I am shocked to learn that there has been dissent within Sony about the quality of Adam Sandler movies. And to discover that even in liberal Hollywood, women do not get equal pay for equal work. As for the Amy Pascal–Scott Rudin thread about what movies President Obama might like, I was less startled by its content than by Pascal’s decision to apologize to Al Sharpton for it. Who elected this guy the Zelig of racial conflict in America?

But the real damage in the hack is not the gossip and the bitchiness. And it’s not merely the theft of intellectual property like screenplays and full cuts of movies, and the looting of personal information that could lead to identity theft and other crimes against the legions of non-boldface names who have been victimized. There are other subplots involving all sorts of people and corporations that have little or nothing to do with Sony or show business. And we don’t remotely know the whole of it yet. The hackers claim that the stolen Sony cache amounts to 100 terabytes — ten times the estimated storage space needed to digitalize the entire Library of Congress. And those who want to sift through it, whether journalists or bloggers or amateur sleuths, can and will continue doing so no matter what critics have to say about it. On Monday, for instance, the Times published an opinion piece by Aaron Sorkin lashing out at the press for trading in the Sony material, and the lawyer David Boies, in a news story in the business section, warned that Sony would go after any news organization that did so. But on the front page of the paper that very same day, the Times bucked both Sorkin and Boies to run a story on The Interview drawn in part from “hacked emails published by other media.” Yesterday, another Times article, about Google lobbying, also drew on Sony emails — these provided by “an industry executive.” Given that so many other players beyond Hollywood have figured in the emails thus far — from Google to NYU to the Times itself it’s safe to assume that the digging will continue, with more unexpected revelations yet to drip out bit by bit. It’s a Chinese — or perhaps North Korean — water torture of untold American companies and institutions.

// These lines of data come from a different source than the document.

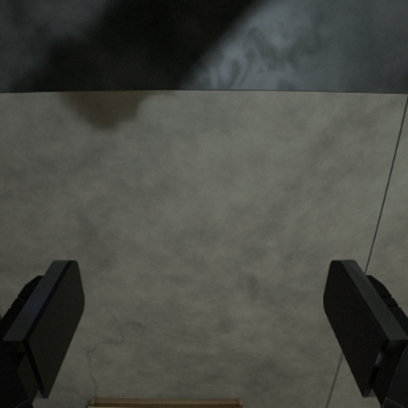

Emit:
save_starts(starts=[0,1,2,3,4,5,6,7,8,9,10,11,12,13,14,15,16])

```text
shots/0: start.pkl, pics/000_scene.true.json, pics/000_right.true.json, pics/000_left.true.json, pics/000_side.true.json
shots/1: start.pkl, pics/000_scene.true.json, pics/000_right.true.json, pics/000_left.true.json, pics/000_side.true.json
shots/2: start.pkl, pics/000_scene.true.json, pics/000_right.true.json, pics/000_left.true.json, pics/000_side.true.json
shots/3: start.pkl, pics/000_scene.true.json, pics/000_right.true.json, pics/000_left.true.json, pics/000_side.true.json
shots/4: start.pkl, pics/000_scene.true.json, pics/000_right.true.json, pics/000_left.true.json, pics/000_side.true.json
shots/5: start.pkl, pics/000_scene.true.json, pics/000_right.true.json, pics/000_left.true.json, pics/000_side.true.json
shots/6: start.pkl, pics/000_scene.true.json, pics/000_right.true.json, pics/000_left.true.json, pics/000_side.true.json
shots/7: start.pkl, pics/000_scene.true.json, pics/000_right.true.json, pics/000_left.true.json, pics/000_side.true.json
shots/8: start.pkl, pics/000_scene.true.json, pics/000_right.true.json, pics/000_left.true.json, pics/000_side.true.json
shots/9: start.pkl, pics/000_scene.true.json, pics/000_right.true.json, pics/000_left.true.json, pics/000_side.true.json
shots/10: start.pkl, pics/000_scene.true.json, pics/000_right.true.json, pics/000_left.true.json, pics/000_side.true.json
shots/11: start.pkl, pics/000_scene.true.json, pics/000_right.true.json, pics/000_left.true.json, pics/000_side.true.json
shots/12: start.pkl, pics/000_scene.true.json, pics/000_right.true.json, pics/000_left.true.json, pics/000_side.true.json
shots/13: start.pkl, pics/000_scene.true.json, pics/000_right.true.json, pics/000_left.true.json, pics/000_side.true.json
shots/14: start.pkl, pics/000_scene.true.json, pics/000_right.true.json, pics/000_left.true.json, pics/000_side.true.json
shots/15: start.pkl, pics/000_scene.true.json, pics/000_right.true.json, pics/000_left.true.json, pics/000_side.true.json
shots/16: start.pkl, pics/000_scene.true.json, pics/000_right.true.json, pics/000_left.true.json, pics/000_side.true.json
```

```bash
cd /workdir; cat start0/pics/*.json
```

Last year, after the Edward Snowden leaks, you wrote that "though Americans were being told in no uncertain terms that their government was spying on them, it quickly became evident that, for all the tumult in the media-political Establishment, many just didn’t give a damn." Certainly the Sony hack has led to a lot of embarrassed executives and irate staffers. Did you underestimate Americans’ desire for privacy — at least when their private matters are made public?

My point, which I think still holds, is that Americans talk a good game about wanting their privacy protected but in reality we are almost sheeplike (and I include myself in that we) in the docility with which we turn over personal information to Amazon, Google, Uber, Facebook — you name it — in pursuit of convenience, shopping, entertainment, and facile social engagement. All the information we give up can be hacked and too frequently is. One might imagine that the Sony apocalypse is making many Americans think twice about their voluntary exhibitionism. But I think we are unlikely to change our habits so much as hope, as Sony did, that surely there must be some nerd in IT somewhere who is protecting us from harm.